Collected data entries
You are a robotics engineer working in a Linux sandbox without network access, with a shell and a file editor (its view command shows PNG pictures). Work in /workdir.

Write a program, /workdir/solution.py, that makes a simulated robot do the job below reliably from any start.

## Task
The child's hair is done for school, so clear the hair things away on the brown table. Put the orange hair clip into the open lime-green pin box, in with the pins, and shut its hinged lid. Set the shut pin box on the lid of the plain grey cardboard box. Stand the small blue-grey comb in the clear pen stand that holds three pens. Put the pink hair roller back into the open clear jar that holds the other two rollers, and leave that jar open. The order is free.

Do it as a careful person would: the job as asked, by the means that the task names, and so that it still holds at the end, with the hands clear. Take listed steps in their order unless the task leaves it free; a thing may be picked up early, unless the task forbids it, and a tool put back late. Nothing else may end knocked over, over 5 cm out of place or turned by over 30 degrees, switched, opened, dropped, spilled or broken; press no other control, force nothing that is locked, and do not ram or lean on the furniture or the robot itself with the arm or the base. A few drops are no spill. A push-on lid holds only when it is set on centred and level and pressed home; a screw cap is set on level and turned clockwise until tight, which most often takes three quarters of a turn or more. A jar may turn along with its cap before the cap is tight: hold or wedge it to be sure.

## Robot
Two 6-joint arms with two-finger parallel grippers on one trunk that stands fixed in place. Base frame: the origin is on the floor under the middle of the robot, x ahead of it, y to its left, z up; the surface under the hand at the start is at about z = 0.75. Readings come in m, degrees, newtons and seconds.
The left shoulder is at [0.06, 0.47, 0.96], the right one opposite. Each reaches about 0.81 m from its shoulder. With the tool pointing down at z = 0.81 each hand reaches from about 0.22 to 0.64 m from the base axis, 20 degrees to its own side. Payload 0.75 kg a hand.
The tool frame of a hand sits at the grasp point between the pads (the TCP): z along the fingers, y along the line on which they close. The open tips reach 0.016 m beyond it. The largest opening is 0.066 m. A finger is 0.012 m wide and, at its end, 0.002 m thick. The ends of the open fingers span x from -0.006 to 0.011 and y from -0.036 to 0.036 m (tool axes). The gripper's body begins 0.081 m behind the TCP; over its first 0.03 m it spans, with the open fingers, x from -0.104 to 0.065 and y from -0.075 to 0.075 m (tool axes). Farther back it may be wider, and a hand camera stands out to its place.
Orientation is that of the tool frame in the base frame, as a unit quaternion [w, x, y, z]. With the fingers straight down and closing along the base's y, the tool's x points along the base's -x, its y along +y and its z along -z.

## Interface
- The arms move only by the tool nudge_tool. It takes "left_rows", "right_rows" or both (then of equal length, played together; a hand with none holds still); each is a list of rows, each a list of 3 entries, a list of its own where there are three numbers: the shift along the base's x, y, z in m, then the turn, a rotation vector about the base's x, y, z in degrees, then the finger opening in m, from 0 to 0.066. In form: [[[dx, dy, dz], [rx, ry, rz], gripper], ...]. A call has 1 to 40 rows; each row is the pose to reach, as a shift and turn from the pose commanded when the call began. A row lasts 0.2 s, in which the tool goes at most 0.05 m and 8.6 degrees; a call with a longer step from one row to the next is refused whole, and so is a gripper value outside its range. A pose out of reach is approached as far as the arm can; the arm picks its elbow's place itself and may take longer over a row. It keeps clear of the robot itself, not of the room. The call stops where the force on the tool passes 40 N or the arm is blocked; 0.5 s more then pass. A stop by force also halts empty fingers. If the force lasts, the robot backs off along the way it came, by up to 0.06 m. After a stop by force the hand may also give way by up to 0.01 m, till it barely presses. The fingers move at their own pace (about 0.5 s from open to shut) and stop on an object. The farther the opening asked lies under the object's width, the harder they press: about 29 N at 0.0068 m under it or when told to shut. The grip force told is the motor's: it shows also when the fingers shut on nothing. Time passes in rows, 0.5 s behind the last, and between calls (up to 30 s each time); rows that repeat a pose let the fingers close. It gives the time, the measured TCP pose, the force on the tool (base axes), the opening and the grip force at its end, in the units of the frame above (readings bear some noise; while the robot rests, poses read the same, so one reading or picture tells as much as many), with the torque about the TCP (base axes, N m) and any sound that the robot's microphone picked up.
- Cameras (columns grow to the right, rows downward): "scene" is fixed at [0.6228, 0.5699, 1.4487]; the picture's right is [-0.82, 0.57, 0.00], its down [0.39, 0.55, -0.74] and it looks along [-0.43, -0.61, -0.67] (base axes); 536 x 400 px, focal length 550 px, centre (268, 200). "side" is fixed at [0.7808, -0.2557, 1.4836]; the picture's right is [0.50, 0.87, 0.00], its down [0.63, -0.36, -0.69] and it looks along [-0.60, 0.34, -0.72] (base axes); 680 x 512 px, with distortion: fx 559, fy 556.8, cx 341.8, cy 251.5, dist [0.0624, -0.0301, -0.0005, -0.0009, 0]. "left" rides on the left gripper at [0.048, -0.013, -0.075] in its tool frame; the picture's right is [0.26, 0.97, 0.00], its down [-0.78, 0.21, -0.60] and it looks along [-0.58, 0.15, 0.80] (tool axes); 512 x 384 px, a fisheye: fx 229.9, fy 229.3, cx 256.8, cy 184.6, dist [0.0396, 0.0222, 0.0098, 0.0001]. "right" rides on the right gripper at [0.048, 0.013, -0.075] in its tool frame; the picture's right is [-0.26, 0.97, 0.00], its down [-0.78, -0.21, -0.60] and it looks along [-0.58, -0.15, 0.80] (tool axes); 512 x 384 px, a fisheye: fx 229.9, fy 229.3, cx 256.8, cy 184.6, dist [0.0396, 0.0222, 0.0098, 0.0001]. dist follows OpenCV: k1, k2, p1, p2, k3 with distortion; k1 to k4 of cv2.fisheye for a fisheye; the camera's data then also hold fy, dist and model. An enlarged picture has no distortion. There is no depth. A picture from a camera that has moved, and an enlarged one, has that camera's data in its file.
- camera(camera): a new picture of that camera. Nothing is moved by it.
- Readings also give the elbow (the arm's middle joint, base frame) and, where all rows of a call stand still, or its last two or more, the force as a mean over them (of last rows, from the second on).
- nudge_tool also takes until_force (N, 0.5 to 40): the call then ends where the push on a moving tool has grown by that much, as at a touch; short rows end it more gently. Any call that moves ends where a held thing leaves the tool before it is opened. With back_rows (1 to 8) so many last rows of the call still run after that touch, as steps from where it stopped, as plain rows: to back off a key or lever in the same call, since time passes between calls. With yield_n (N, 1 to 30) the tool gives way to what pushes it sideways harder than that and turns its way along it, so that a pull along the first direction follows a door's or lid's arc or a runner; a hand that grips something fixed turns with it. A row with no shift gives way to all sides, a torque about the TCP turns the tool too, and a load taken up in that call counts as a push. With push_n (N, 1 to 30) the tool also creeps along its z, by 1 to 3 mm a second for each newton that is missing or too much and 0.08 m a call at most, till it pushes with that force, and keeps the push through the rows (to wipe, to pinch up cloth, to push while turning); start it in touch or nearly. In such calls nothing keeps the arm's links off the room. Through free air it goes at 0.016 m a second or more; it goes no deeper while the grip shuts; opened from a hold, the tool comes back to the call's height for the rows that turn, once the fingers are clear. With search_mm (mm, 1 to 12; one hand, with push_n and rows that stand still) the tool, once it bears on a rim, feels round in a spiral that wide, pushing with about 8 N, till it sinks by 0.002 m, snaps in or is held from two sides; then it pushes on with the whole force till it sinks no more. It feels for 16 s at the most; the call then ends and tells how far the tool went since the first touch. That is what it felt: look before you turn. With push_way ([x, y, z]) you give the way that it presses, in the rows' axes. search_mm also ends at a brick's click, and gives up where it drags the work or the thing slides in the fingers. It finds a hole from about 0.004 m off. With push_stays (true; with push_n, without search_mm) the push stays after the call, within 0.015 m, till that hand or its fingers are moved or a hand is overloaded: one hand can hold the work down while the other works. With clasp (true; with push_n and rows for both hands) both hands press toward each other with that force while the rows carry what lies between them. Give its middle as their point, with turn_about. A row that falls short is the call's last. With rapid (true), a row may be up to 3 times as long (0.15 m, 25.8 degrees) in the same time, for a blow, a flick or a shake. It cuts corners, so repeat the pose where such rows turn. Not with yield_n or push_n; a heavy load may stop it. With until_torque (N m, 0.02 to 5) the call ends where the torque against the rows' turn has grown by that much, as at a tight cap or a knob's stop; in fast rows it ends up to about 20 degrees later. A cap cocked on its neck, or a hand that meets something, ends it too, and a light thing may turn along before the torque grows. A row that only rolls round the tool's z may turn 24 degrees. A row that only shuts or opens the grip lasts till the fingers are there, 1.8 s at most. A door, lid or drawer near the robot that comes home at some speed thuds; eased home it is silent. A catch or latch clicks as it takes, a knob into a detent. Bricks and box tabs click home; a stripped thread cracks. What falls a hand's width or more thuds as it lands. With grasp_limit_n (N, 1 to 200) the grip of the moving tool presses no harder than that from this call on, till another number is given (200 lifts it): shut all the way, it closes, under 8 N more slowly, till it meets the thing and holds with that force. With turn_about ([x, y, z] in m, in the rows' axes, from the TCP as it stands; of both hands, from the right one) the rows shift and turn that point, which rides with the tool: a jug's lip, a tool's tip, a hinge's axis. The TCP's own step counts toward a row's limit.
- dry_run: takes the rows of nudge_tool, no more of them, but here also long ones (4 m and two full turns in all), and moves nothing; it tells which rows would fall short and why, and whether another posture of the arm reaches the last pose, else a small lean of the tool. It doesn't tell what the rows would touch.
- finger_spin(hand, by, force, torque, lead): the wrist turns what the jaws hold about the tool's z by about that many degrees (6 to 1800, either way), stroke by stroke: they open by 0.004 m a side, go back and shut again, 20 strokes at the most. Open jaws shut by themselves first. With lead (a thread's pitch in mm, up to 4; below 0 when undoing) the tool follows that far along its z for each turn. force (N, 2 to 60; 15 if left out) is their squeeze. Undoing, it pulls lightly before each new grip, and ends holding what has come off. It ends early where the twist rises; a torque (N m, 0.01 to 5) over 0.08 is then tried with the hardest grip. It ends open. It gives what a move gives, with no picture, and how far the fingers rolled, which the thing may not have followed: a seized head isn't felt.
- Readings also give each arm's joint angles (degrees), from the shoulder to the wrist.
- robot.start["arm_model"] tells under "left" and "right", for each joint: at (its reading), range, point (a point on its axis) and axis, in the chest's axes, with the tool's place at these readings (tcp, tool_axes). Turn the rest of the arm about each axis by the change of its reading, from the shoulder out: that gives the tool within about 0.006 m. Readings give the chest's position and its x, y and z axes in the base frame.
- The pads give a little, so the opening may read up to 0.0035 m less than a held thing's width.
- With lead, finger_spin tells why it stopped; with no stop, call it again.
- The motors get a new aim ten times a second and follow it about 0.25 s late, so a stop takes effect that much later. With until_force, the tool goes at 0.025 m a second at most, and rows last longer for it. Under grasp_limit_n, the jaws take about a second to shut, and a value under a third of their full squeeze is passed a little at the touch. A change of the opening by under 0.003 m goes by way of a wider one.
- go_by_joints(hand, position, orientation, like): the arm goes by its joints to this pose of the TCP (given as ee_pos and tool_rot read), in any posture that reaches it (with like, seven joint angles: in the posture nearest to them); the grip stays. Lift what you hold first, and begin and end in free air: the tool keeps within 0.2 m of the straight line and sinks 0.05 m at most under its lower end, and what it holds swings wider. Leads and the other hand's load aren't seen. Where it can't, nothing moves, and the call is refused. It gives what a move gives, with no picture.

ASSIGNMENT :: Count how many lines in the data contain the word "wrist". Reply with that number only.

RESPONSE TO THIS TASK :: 2